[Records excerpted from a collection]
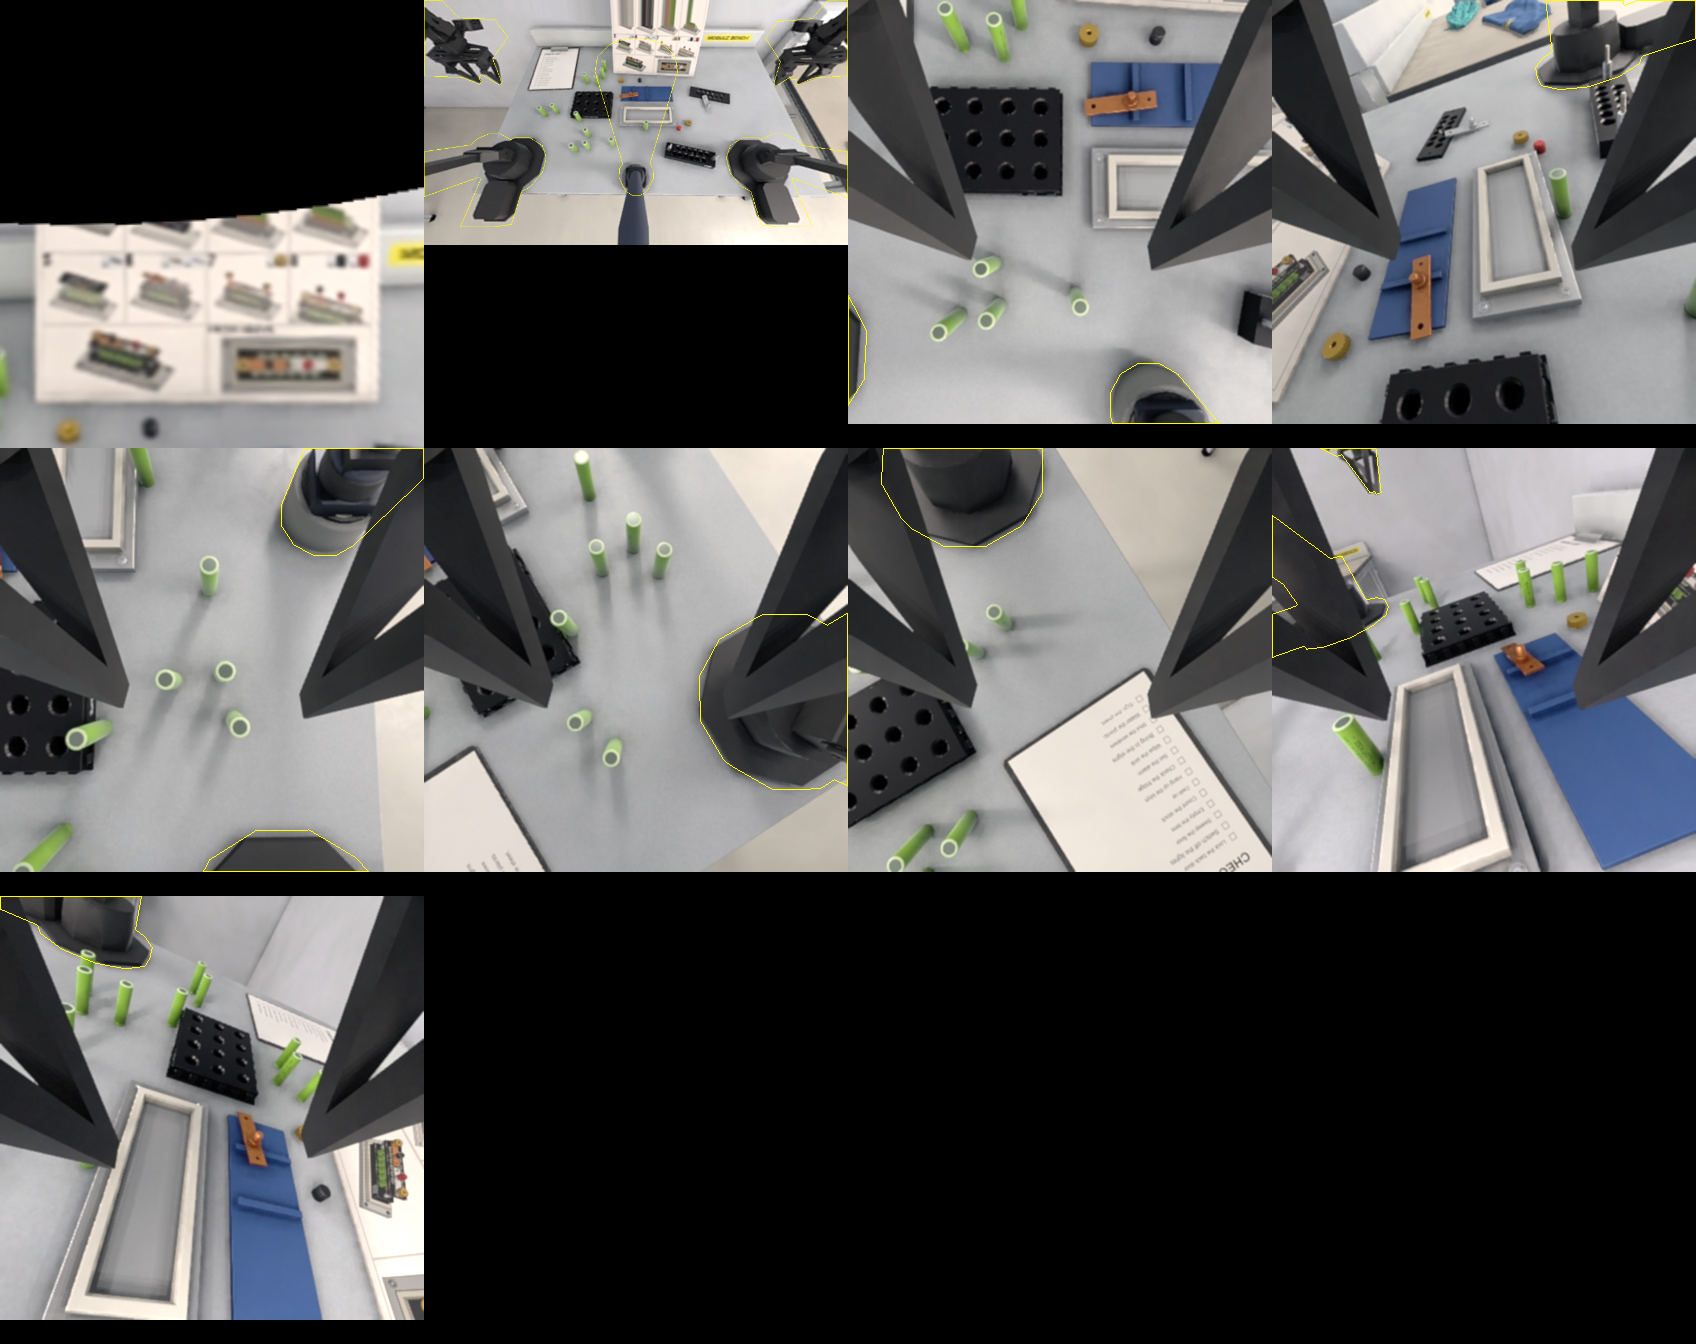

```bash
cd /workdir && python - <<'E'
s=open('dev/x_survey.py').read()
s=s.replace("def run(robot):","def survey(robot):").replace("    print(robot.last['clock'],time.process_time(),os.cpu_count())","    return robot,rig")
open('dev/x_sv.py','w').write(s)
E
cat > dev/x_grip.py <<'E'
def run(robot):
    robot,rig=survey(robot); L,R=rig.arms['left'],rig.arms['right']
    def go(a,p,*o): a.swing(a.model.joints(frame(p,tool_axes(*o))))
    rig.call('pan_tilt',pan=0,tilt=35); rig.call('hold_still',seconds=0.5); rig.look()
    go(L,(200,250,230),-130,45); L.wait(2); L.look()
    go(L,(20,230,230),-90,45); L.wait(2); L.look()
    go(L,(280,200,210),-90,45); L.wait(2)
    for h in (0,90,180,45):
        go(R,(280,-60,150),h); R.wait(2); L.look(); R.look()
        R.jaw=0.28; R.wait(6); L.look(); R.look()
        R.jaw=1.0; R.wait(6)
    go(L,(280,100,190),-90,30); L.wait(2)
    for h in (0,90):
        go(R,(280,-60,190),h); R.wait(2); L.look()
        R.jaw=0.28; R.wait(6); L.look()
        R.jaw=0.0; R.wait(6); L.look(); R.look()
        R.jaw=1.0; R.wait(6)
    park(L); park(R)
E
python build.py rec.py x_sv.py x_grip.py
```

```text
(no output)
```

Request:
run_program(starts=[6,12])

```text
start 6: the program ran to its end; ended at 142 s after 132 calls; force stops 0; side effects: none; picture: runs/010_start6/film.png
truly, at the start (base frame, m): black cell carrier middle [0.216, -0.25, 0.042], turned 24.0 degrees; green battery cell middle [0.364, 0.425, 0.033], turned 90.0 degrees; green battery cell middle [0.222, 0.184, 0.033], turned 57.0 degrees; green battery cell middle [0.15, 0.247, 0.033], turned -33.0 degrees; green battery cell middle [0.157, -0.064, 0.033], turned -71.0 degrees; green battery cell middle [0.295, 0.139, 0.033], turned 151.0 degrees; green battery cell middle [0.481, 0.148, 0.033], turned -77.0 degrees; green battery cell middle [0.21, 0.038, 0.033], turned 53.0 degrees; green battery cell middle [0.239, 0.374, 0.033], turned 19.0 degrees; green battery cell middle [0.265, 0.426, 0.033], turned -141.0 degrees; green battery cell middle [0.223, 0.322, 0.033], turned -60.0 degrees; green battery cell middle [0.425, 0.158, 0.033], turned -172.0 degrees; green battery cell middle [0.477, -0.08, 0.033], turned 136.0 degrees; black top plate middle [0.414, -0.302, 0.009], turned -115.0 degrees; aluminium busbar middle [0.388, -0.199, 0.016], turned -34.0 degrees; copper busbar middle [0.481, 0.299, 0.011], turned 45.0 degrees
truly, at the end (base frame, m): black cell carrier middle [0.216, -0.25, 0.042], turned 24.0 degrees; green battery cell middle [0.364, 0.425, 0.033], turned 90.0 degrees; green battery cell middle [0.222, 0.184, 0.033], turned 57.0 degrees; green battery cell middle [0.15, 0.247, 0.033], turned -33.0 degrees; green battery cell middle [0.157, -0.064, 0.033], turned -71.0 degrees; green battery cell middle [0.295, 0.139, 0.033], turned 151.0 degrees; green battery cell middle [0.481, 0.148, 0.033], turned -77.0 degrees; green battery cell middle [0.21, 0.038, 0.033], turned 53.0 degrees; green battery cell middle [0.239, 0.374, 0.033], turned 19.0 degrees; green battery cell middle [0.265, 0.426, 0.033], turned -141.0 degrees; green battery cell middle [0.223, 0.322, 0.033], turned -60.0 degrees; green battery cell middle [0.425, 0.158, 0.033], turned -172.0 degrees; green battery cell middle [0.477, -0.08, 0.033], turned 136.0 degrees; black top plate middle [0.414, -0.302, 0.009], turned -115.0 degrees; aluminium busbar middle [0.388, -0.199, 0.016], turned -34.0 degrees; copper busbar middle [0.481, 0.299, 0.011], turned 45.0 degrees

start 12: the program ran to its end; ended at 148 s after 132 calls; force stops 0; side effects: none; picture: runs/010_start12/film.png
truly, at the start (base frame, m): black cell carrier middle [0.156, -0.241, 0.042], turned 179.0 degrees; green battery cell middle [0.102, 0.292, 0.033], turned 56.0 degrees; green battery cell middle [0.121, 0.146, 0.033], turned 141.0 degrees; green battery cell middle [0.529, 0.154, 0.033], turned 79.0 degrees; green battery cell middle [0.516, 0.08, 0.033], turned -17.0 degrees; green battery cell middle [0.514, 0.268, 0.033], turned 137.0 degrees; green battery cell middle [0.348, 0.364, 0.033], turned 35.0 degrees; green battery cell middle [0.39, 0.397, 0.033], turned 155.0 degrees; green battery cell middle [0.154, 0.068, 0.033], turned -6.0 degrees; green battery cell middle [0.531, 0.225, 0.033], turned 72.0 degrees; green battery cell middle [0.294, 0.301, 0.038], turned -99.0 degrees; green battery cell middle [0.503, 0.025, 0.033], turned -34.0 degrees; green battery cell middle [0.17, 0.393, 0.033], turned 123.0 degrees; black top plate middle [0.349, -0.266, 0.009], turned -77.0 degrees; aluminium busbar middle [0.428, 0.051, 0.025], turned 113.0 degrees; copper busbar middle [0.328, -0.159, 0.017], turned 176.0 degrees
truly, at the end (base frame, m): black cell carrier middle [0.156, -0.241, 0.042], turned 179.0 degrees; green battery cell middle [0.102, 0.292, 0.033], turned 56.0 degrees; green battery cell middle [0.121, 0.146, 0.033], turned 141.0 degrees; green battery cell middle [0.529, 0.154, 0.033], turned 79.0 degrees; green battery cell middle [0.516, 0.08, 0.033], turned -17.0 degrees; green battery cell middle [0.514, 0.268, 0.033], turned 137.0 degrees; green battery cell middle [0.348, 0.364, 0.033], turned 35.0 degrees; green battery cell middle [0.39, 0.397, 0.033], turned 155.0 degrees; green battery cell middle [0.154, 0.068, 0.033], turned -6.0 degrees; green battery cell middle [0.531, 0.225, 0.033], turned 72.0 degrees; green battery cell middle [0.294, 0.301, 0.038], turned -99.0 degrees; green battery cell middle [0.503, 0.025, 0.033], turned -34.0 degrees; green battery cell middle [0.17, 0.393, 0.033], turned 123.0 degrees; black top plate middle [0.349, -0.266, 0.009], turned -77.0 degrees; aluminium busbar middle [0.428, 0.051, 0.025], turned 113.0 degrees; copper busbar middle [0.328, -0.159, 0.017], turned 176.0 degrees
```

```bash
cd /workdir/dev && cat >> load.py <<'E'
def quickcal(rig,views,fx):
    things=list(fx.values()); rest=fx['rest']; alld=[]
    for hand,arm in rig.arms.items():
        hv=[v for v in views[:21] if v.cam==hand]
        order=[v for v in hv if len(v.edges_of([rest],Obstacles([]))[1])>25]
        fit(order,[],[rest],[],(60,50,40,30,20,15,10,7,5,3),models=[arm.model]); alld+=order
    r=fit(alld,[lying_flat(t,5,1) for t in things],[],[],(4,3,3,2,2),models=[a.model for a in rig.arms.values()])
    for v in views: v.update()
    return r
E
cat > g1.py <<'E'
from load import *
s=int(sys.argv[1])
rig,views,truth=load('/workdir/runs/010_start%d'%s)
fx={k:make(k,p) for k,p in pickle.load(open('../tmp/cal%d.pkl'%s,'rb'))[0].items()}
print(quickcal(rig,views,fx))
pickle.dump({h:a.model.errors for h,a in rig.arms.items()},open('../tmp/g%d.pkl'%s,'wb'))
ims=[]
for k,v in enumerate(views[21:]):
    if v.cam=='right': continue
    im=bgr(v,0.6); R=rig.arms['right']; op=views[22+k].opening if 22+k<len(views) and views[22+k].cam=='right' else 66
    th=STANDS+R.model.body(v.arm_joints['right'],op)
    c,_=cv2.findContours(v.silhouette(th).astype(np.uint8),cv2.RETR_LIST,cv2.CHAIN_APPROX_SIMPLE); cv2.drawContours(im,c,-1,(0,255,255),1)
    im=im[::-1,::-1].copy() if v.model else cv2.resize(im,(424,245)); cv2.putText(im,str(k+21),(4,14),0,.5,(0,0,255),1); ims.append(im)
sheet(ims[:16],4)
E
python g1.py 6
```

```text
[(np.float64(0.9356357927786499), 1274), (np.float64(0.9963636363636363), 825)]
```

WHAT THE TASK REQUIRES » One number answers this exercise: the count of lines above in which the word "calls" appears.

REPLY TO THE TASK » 2